Publié par MaRichesse.Com sur 26 Septembre 2016, 16:24pm

Catégories : #SUISSE, #ECONOMIE

Les familles frappées par la hausse de primes

Les familles vont passer à la caisse. En annonçant lundi le montant des primes de l’assurance obligatoire des soins, le conseiller fédéral Alain Berset a mis en avant cette catégorie d’assurés, particulièrement concernée par la nouvelle hausse. En 2017, les primes des enfants vont particulièrement peser sur le budget des ménages: elles augmenteront de 6,6% pour atteindre le montant de 105,25 francs, soit une progression de 6,14 francs par enfant et par mois en moyenne. En Suisse romande, la hausse sera encore plus marquée, surtout à Genève (+9,7%), devant le Jura et le Valais (8,2%), Vaud (7,6%) et Fribourg (6,9%).

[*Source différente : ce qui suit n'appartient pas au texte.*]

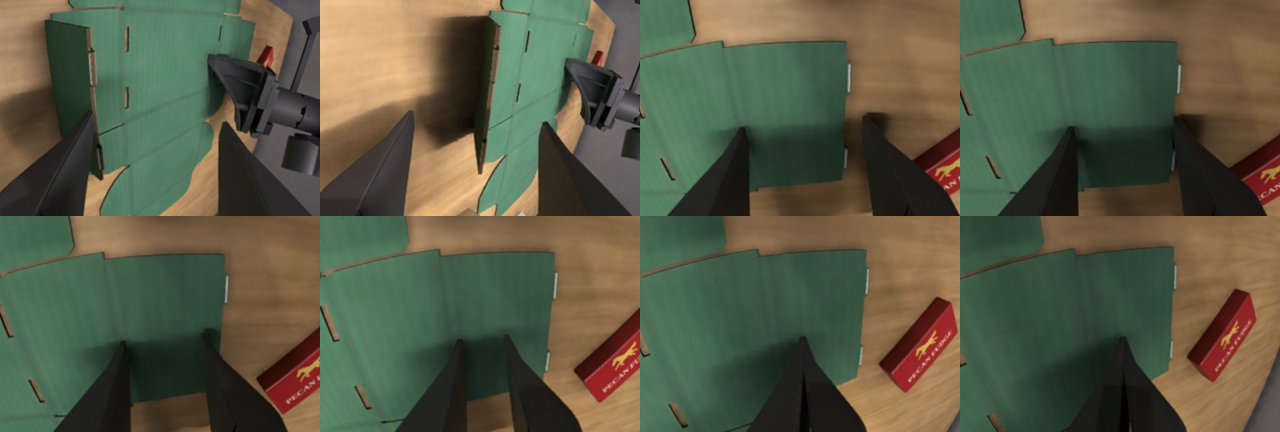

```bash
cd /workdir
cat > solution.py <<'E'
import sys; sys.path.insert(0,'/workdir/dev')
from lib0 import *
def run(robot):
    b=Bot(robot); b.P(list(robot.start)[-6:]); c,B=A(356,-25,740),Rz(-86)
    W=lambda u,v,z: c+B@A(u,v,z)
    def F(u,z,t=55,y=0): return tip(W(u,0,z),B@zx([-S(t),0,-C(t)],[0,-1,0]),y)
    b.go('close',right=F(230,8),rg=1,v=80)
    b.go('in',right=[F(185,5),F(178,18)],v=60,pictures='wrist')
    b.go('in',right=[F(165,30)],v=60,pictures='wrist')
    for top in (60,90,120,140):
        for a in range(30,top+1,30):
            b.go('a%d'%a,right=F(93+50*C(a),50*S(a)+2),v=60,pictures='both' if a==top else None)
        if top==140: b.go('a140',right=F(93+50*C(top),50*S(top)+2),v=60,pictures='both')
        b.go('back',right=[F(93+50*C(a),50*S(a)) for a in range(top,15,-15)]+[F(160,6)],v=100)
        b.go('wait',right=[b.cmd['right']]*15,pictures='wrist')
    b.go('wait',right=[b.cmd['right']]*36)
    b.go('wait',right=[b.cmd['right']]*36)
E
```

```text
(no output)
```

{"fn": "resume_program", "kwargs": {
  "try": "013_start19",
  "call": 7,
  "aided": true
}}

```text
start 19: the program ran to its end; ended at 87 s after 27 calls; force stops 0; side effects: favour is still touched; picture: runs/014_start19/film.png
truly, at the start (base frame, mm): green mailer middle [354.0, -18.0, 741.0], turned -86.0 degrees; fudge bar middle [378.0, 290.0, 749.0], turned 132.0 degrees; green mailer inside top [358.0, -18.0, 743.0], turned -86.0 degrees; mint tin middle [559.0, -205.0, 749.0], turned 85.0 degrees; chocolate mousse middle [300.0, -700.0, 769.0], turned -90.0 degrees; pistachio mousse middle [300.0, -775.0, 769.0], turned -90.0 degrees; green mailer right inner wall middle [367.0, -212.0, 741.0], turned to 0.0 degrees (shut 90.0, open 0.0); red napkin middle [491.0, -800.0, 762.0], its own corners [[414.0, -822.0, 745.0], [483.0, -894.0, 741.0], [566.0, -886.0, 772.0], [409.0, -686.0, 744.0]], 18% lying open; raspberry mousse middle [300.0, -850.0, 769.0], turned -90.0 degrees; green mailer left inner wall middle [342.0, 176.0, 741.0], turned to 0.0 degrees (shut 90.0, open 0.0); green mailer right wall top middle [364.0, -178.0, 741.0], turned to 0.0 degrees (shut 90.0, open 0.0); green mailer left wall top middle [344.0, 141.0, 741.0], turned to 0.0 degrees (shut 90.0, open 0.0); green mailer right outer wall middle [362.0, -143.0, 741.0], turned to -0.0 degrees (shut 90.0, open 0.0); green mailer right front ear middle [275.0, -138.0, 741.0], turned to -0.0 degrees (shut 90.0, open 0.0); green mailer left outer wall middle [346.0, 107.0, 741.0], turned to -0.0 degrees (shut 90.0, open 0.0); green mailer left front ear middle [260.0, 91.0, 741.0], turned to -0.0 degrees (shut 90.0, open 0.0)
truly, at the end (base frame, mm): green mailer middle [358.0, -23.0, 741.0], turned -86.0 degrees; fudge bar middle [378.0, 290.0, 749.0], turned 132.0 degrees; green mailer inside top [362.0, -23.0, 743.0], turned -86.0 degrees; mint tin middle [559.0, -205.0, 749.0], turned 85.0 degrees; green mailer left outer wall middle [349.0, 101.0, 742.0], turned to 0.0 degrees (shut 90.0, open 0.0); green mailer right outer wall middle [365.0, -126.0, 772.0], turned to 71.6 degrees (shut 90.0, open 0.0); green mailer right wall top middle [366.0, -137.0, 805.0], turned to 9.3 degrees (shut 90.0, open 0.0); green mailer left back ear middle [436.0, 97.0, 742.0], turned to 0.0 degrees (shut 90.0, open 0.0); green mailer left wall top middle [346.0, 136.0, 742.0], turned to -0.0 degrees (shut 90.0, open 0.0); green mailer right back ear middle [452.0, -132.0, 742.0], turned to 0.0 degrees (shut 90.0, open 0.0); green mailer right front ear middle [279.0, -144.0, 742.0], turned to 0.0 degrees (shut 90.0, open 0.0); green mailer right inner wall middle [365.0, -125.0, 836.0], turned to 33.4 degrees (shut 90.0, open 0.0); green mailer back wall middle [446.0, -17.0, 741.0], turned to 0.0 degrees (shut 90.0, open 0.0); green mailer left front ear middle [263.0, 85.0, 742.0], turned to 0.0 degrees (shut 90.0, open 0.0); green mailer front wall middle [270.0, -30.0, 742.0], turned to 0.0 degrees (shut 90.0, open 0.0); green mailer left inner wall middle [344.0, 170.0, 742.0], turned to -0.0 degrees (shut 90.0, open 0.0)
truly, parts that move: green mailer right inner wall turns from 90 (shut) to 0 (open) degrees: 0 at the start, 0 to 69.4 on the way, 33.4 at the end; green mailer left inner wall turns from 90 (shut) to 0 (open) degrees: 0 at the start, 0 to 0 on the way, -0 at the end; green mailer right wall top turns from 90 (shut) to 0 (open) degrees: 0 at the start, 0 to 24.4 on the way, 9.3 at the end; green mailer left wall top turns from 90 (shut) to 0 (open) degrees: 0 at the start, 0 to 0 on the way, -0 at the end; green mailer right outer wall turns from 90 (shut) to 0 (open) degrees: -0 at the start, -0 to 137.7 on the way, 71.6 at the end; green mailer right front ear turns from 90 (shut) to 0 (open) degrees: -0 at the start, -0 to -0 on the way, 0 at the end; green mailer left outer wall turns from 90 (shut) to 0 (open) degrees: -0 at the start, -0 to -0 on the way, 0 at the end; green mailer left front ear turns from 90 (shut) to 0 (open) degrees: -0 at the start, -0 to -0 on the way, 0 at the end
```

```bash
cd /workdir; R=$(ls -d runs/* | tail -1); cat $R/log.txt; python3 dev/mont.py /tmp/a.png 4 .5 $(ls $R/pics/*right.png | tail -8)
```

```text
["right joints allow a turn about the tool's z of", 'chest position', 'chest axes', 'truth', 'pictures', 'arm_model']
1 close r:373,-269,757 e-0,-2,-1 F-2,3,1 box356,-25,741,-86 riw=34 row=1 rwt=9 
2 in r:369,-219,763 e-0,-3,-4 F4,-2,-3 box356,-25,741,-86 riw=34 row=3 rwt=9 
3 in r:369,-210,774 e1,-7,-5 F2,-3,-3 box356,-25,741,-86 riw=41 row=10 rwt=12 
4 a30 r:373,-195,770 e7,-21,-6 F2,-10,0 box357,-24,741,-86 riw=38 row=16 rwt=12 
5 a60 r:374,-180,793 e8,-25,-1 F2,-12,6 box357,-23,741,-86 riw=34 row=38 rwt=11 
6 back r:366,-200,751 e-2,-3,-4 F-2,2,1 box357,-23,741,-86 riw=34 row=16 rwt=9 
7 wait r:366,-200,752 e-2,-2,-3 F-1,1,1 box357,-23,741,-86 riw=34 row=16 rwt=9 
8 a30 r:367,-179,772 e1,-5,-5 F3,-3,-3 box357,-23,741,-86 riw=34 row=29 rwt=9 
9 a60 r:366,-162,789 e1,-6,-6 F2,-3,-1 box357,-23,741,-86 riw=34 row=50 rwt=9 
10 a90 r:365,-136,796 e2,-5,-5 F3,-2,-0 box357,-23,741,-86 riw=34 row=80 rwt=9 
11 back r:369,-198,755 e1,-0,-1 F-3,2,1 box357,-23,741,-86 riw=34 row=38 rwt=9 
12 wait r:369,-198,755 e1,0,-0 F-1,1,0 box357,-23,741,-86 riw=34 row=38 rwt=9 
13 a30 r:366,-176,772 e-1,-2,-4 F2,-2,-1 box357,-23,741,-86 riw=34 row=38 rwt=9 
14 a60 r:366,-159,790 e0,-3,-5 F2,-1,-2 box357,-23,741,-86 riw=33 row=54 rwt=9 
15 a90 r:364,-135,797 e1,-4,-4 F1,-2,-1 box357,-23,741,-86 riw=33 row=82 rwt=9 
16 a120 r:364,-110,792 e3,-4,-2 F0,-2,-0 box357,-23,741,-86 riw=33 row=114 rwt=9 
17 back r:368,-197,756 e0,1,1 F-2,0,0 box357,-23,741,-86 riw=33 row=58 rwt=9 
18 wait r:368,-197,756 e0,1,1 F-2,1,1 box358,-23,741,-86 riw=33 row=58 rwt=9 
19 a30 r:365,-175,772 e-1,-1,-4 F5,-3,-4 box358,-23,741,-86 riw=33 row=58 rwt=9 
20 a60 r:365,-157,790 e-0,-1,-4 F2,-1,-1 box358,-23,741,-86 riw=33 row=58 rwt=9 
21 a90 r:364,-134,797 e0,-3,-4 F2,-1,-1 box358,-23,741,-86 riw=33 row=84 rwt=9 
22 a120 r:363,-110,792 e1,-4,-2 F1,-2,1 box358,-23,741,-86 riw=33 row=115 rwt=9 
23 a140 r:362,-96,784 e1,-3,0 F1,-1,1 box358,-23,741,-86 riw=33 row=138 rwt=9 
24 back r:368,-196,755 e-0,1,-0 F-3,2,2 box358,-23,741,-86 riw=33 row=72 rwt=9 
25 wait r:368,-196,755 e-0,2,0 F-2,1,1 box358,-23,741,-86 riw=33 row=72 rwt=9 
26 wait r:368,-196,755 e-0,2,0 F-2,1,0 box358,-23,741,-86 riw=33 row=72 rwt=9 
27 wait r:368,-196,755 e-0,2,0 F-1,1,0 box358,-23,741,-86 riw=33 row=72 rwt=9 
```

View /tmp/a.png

En fait, depuis 2013, le montant des soins dispensés aux bambins et pris en charge par les assureurs maladie est supérieur aux recettes des primes encaissées pour ce groupe d’âge, explique l’Office fédéral de la santé publique. Dès lors, un «processus de rattrapage» est en cours. Comme le constate Verena Nold, directrice de l’association des assureurs Santésuisse, «la hausse des coûts pour les enfants a été régulière ces dernières années. Elle tient à une meilleure prise en charge, notamment des enfants jusque vers cinq ans, qui sont régulièrement contrôlés et bénéficient de mesures de prévention. Et c’est une bonne chose.»

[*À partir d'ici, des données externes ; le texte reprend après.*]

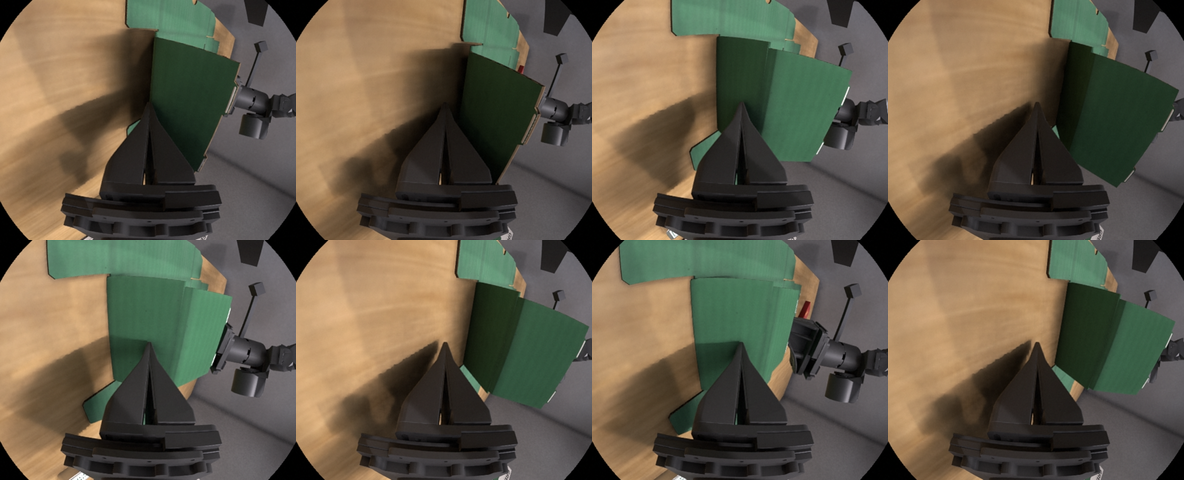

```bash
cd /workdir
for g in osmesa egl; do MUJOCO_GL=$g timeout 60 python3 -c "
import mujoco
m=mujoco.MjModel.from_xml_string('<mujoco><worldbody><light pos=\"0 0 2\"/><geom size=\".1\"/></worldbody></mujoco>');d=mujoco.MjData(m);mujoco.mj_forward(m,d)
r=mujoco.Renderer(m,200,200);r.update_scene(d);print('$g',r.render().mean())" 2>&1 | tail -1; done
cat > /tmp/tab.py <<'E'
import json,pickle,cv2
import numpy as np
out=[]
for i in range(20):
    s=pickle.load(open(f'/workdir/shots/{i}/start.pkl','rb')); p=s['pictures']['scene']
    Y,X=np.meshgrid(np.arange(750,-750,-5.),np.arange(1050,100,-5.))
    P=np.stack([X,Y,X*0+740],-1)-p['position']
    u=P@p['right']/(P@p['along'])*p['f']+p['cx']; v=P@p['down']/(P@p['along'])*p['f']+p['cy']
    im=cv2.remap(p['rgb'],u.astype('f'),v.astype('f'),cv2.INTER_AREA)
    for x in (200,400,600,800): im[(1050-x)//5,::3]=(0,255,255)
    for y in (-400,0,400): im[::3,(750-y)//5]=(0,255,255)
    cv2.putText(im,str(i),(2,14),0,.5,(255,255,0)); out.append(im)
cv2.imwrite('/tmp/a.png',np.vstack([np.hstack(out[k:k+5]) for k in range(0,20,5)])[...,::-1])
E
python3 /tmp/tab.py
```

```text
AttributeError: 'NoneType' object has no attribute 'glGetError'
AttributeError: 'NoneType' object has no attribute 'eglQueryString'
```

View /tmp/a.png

La loi sur l’assurance maladie (LaMal) impose aux caisses de fixer des primes plus basses pour les moins de 18 ans. Selon les assurances, ces rabais se situent entre 70 et 80% de la prime standard. Certains d’entre eux, comme Assura, ne diminueront pas en 2017 le montant du rabais: la hausse pour les enfants sera en ligne avec la courbe globale de l’augmentation des primes, qui se monte à 8,3% en moyenne nationale.

«Je m’interroge sur les raisons d’une telle hausse: les adultes subventionnaient-ils les enfants?» demande la conseillère nationale Isabelle Moret (PLR/VD), qui entend bien interpeller les acteurs du système de santé à ce sujet. «Les petits sont-ils en meilleure santé aujourd’hui qu’il y a cinq ans parce qu’ils seraient mieux soignés? Je ne le crois pas», poursuit son collègue et médecin Ignazio Cassis (PLR/TI), qui s’interroge sur la réelle nécessité d’un certain nombre de consultations.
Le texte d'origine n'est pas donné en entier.